Renowned world correspondent Seymour Topping dead at 99

Topping covered epochal moments in history such as Mao's takeover of China

seymour-topping-ap Journalists attend a briefing by military officers in Saigon, in this 1963 file photo. At center, foreground, is Seymour Topping of the New York Times | AP

Seymour Topping, among the most accomplished foreign correspondents of his generation for The Associated Press and the New York Times and later a top editor at the Times and administrator of the Pulitzer Prizes, died on Sunday. He was 99.

Topping passed away peacefully at White Plains Hospital, his daughter Rebecca said in an emailed statement.

As a correspondent for the AP in 1949, he was eyewitness to the fall of Nanking, then the capital of Chiang Kai-shek's Nationalist government, to Mao Zedong's Red Army. It was the key victory in the Communist conquest of China, and Topping was first to report it to the world.

After the Communists consolidated their hold and publicly aligned with Soviet leader Josef Stalin, Topping and other American correspondents were ousted from the mainland, with Topping arriving in Hong Kong in late 1949. From there, after a home leave visit to the United States and an urgent detour to Canada to visit and marry his future wife, Audrey, he returned to the AP bureau in Hong Kong.

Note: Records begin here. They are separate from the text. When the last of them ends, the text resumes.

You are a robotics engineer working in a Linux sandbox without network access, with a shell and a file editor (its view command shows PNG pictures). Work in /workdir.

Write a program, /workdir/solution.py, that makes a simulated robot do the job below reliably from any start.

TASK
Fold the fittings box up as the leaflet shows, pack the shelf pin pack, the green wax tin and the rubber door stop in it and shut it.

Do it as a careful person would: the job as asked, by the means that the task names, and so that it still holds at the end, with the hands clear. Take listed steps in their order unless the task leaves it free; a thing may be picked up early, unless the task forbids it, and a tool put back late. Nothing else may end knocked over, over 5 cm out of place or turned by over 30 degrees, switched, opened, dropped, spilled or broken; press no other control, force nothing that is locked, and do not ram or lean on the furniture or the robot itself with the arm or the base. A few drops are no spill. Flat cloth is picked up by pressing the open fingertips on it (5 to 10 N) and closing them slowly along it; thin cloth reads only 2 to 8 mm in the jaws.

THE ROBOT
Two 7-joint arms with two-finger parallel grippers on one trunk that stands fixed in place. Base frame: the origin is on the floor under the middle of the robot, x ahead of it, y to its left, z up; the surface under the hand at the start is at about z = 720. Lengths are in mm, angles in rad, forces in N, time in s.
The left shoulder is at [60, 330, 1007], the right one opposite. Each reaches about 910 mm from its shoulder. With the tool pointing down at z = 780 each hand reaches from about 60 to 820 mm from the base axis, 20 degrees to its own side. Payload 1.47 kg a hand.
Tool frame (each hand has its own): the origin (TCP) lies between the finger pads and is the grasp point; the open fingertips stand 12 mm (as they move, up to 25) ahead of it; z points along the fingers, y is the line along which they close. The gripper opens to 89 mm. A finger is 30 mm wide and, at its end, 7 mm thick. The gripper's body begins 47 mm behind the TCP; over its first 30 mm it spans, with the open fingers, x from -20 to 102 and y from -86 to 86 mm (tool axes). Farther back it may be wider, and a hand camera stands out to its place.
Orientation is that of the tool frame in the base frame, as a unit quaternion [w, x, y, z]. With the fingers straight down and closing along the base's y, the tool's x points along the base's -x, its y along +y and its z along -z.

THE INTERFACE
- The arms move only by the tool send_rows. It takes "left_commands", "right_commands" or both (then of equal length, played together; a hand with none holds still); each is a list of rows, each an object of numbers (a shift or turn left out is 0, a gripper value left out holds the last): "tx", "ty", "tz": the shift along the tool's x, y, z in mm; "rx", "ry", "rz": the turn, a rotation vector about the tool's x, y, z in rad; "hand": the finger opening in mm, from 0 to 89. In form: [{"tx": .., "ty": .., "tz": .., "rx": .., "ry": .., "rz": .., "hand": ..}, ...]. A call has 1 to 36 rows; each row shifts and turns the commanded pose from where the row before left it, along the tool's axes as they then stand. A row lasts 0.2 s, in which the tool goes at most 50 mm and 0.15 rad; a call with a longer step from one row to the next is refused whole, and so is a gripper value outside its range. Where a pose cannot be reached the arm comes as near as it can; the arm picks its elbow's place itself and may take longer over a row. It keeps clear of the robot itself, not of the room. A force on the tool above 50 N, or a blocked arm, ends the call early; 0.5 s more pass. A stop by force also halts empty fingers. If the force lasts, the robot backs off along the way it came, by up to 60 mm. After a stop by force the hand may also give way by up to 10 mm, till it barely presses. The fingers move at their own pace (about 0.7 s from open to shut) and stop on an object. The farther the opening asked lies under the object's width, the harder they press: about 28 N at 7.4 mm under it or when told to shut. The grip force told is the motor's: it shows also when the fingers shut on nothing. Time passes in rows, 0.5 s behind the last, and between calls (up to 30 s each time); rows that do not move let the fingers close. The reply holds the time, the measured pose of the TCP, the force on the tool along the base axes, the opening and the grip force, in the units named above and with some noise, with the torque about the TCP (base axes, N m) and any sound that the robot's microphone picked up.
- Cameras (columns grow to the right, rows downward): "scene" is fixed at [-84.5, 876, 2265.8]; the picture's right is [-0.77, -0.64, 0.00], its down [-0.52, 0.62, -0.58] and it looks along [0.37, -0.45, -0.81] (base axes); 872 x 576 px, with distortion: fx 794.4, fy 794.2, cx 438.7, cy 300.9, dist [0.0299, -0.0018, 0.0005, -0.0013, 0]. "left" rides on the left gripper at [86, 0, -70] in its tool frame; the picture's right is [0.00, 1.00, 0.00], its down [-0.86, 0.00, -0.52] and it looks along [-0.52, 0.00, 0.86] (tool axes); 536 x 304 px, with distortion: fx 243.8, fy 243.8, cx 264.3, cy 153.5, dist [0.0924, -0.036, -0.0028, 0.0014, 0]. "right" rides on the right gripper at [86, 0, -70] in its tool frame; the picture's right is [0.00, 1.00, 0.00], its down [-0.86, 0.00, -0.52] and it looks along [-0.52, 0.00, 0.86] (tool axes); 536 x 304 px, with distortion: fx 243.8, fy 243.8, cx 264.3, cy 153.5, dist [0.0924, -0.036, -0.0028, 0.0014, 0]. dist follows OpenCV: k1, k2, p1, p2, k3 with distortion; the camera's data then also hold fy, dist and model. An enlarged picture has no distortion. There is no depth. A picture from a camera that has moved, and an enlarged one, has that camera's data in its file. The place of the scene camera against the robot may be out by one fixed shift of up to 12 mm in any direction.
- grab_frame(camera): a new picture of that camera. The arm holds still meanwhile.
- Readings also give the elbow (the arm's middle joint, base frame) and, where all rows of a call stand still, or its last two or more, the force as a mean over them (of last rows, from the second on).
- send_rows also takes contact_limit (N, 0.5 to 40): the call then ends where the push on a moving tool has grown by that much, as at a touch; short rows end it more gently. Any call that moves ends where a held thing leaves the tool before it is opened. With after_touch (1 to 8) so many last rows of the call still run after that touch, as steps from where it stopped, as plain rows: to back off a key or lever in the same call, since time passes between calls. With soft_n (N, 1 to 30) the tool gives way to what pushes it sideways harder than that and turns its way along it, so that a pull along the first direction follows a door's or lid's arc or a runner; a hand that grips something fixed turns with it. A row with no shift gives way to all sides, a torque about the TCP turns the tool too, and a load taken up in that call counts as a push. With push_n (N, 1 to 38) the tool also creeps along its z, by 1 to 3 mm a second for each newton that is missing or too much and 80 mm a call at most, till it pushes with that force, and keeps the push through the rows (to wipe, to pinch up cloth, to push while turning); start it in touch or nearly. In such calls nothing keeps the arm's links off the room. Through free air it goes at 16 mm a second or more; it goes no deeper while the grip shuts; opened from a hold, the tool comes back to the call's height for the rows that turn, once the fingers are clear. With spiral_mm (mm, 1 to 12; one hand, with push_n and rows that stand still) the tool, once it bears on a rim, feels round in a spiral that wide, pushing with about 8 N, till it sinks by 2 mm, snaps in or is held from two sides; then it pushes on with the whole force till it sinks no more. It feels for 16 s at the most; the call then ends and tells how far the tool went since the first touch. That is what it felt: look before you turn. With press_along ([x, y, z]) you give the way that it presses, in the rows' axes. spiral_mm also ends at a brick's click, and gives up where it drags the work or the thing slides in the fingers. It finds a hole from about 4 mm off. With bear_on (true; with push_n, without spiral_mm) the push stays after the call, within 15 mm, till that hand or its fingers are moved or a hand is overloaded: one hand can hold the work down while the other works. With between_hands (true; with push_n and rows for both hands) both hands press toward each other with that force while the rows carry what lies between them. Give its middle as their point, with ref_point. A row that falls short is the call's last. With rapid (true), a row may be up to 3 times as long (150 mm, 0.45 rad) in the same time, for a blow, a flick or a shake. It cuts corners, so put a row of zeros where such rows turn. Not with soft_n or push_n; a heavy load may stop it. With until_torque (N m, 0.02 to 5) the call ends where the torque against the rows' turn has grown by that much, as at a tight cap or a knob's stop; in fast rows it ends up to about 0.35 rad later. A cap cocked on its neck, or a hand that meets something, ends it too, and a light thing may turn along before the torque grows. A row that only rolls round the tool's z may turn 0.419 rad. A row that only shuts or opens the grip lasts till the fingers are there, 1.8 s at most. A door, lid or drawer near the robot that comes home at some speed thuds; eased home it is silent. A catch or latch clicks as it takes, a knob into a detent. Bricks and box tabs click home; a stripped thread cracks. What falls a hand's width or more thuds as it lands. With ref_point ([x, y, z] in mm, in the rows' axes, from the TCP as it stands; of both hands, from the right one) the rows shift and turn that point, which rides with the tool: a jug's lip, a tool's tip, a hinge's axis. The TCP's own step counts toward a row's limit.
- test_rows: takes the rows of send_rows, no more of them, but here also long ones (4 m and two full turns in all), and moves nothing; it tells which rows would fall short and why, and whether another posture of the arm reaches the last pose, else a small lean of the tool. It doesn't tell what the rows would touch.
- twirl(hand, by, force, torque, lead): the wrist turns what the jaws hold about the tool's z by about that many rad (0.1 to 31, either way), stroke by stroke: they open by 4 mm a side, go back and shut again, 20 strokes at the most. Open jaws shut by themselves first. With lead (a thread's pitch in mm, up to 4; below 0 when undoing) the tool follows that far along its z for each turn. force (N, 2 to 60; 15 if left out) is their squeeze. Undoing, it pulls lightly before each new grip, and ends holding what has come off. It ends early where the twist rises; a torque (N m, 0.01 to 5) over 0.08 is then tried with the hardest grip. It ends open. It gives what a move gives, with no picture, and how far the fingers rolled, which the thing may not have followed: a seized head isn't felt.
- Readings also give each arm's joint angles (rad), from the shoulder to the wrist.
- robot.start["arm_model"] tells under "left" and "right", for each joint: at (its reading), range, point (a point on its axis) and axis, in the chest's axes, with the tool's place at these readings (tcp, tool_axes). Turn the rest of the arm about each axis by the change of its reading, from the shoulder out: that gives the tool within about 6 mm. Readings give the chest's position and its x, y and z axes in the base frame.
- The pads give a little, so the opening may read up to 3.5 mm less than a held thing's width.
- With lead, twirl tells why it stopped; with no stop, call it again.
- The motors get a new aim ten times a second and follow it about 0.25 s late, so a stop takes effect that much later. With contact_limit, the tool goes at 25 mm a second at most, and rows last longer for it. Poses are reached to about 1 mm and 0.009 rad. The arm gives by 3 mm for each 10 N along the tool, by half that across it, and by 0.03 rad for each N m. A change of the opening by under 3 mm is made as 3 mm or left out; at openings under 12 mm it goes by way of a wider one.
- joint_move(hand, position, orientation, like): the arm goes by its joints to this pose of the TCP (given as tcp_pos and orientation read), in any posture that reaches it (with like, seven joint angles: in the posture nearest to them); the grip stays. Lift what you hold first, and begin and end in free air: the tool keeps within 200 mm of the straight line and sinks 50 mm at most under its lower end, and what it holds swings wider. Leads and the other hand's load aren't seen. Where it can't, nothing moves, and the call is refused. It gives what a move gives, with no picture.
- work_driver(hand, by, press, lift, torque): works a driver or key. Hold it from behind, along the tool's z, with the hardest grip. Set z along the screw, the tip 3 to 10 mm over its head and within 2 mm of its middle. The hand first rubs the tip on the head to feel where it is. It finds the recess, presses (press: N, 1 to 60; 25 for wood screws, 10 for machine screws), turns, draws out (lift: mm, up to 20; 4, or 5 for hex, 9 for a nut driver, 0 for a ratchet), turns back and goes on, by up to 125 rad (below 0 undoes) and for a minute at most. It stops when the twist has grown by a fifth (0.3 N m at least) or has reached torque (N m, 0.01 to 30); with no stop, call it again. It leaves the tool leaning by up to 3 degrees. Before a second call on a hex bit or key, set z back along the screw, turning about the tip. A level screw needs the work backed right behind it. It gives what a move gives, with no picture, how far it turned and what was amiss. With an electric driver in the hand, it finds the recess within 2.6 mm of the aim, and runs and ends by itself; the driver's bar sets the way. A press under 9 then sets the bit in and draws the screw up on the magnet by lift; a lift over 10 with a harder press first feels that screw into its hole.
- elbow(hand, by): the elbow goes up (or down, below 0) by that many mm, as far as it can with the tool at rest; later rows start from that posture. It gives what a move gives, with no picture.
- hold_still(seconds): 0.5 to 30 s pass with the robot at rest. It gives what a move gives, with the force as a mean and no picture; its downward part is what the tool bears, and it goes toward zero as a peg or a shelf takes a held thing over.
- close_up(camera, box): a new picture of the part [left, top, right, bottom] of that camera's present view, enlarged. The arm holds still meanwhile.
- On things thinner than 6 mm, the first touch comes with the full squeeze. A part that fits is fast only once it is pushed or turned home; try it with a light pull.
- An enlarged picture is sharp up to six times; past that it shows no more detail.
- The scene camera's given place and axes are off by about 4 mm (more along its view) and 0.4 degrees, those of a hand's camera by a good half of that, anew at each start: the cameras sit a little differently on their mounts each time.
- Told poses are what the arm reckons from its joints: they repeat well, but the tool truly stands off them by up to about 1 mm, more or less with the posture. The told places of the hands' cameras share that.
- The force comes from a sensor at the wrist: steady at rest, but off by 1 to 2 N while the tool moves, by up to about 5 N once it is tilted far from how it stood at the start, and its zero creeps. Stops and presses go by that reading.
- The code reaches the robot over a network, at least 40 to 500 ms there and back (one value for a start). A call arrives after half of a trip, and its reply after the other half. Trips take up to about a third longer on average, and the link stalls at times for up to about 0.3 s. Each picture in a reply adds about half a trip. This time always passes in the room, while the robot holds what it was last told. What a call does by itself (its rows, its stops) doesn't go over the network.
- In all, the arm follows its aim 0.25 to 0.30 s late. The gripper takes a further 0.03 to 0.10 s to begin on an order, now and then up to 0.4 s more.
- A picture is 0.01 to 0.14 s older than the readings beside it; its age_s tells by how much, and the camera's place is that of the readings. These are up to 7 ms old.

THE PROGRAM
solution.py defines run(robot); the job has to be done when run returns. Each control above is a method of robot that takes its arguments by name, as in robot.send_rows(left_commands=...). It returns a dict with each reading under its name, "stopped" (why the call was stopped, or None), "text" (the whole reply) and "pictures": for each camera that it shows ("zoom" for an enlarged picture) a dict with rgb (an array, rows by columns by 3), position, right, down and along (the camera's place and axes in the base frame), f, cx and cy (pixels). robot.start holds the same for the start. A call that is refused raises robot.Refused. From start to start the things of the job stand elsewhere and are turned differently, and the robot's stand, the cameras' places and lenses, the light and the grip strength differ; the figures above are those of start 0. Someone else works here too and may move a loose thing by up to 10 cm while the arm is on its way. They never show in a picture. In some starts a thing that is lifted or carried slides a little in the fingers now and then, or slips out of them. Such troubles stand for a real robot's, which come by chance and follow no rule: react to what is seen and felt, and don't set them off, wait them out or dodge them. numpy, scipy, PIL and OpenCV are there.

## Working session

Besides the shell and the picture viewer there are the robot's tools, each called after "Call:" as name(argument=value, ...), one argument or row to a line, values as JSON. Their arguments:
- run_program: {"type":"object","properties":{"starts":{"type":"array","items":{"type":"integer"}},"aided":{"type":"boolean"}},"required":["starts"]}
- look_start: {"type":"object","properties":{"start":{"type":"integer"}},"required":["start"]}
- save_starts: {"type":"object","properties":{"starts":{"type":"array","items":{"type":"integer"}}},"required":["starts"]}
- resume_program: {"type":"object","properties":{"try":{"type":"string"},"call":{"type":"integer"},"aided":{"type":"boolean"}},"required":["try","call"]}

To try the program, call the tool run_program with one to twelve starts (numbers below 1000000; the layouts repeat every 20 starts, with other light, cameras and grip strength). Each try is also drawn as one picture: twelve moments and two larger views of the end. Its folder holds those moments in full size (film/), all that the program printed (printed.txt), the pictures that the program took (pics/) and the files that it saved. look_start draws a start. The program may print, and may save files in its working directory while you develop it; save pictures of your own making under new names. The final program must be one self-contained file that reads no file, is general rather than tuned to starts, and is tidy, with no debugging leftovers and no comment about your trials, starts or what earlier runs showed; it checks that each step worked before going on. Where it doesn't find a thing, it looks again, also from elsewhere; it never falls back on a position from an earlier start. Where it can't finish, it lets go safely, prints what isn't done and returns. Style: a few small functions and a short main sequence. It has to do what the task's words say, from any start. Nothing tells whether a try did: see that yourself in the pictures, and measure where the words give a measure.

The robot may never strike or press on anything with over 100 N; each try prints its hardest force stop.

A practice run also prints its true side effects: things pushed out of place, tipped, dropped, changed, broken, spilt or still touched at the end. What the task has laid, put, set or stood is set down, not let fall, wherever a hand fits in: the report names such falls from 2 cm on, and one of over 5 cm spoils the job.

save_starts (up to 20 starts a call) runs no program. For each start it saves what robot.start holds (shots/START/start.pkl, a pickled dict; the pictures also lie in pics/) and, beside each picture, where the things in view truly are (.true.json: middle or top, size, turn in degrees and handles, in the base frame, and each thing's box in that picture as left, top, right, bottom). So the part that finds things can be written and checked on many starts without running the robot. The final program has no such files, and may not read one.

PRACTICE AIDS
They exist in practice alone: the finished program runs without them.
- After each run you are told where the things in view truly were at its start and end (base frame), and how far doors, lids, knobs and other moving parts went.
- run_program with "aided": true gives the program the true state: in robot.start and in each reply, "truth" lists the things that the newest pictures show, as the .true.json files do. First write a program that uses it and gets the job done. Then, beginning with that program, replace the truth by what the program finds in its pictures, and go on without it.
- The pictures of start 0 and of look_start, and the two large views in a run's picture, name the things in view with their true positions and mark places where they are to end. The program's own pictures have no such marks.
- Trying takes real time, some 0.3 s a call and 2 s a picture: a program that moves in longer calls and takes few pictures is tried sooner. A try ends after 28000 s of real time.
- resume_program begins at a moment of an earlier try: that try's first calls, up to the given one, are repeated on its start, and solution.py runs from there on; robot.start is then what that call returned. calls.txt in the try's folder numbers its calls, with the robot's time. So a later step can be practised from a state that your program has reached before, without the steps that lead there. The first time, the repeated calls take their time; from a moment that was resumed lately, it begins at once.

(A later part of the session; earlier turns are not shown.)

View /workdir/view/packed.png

He was hoping that the Chinese Communist authorities would agree to his request to go back to China. While awaiting their answer, Topping accepted an assignment in French Indochina.

As he recounted it in a 1972 memoir of his reporting career in Asia, Journey Between Two Chinas, the AP wanted him to go to a funny little country whose name was sometimes mixed up by our editors in New York with Indonesia. It was Indochina.

There was some kind of trouble in Vietnam, and would I go there for a month? He and Audrey had just checked into the Continental Hotel in Saigon in February 1950 when a plastic bomb thrown by a cycle driver ripped through a caf across the square, shaking the hotel. He rushed out to a scene of chaos.

French soldiers and sailors, dead and wounded, lay amid overturned tables and shattered glass inside the caf and outside on the sidewalk terrace where they had been sipping drinks, he wrote.

The war was on in the South in full fury. Over the next two years, Topping wrote presciently about the strength of the insurgency against the French colonial occupiers of Indochina and the long and bloody struggle that would continue almost without interruption until the final U.S. withdrawal from Vietnam in 1975.

After postings to London as diplomatic correspondent and West Berlin as bureau chief for the AP, Topping in 1959 joined the Times, where he was to work for the next 34 years.

Known as Top, he was chief correspondent in Moscow and Southeast Asia, foreign editor, assistant managing editor, deputy managing editor and finally managing editor under Times Executive Editor A.M. Rosenthal for 10 years from 1977 to 1987. He became director of editorial development for the New York Times newspaper group until his retirement in 1993 from the company.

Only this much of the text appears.